Die Kirchensteuer ist das verbriefte Recht der Kirchen und anderer Religionsgemeinschaften [4] zur Erhebung eigener Steuern. Gemäß Artikel 137, Abs. 6 der Weimarer Reichsverfassung i. V. m. Artikel 140 Grundgesetz müssen hierfür drei Bedingungen erfüllt sein:[5] Die entsprechende Kirche muss eine Körperschaft des öffentlichen Rechts sein, es müssen entsprechende Steuerbeschlüsse der Leitungsgremien der jeweiligen Körperschaft des öffentlichen Rechts vorliegen und das zuständige Landesparlament muss der Steuererhebung zustimmen. Dann können Kirchen von den Steuerpflichtigen von der Taufe bis zum Austritt oder Tod Steuern erheben.

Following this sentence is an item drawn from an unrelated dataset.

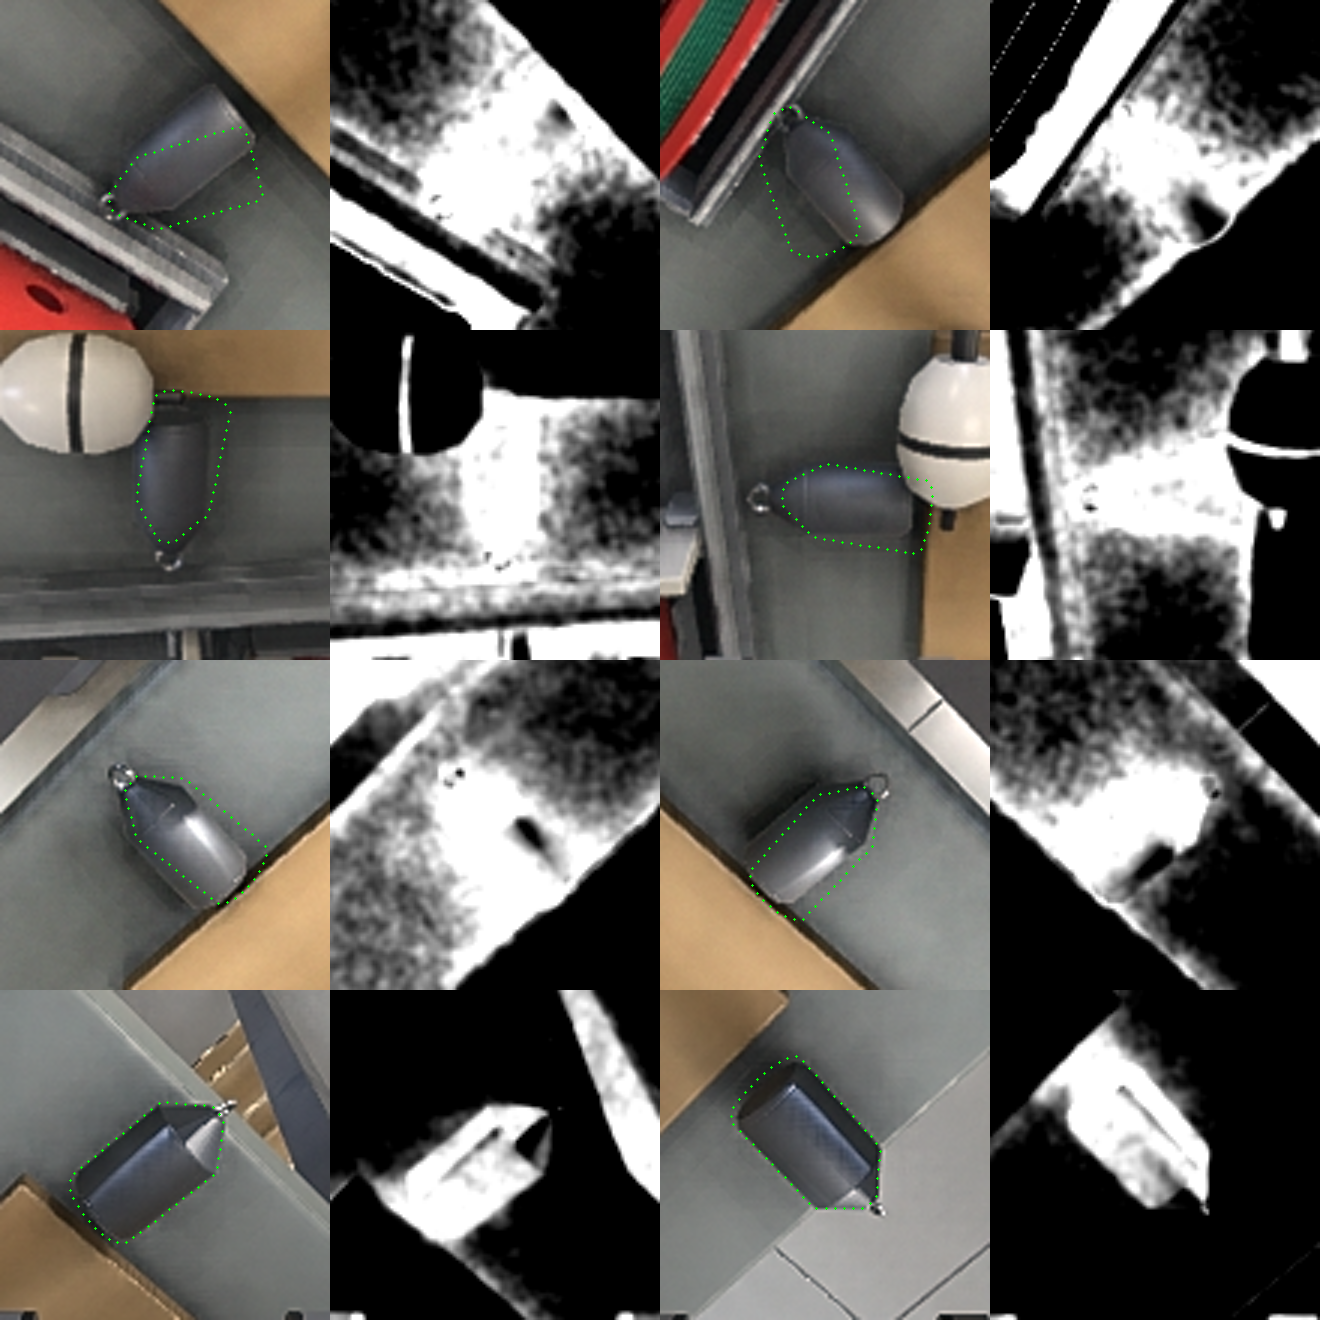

Rechtlich sind zwar auch Erhebungen der Kirchensteuer auf die Grundsteuer, als Zuschlag zur Vermögensteuer und zum Solidaritätszuschlag möglich, aber dies spielt in der Praxis keine Rolle, so dass nur die Kirchensteuer auf Basis der Jahreseinkommensteuer, vor allem der Lohnsteuer, betrachtet wird. In einigen Ländern wird eine Mindestkirchensteuer vorgesehen, in einigen Ländern gibt es eine Kappungsgrenze als prozentuale Obergrenze der Kirchensteuerbelastung in Bezug auf das zu versteuernde Einkommen (ZVE).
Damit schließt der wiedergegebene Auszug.